De acordo com os executivos do Ifag, entre as várias iniciativas apresentadas pela Associação, algumas prioridades são essenciais à sustentabilidade do setor produtivo e avanço da triticultura em Goiás:
ü Desburocratização do registro de insumos agrícolas;
ü Redefinir os critérios de regulamentação o registro das cultivares no Ministério da Agricultura, Pecuária e Abastecimento (Mapa);
ü Fomentar a regionalização e especialização da produção, aliando qualidade à produtividade, em larga escala.

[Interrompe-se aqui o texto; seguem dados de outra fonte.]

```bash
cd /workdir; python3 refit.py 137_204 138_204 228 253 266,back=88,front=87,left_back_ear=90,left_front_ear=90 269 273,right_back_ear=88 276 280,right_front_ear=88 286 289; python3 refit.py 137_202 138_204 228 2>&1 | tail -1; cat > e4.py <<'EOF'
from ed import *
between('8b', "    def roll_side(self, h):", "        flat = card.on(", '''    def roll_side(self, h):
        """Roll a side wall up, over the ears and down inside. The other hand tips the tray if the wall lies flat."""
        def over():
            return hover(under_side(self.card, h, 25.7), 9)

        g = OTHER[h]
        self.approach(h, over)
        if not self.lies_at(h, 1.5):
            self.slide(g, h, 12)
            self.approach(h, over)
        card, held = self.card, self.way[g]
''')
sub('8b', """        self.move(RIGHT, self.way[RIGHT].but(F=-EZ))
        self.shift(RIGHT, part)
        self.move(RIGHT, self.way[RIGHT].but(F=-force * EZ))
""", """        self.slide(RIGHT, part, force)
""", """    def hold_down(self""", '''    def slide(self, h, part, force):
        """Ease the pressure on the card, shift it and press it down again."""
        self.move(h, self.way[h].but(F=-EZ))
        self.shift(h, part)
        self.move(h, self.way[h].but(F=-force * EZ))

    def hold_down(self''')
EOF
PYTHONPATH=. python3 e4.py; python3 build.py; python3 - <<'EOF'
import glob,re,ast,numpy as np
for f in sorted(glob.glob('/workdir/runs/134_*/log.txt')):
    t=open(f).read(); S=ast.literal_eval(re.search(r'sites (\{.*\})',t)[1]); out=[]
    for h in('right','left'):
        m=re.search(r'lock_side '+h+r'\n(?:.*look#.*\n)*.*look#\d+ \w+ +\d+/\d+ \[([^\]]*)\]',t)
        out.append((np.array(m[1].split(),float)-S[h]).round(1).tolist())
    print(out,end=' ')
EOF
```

ü Promover meios de liquidez da produção
ü Rever os critérios de utilização da atual Política de Garantia de Preços Mínimos-PGPM.
ü Modernizar, ampliar e construir novas unidades armazenadoras [a falta de unidade armazenadores é um problema grave no setor]
ü Estimular a demanda do uso da navegação de cabotagem para transporte de trigo.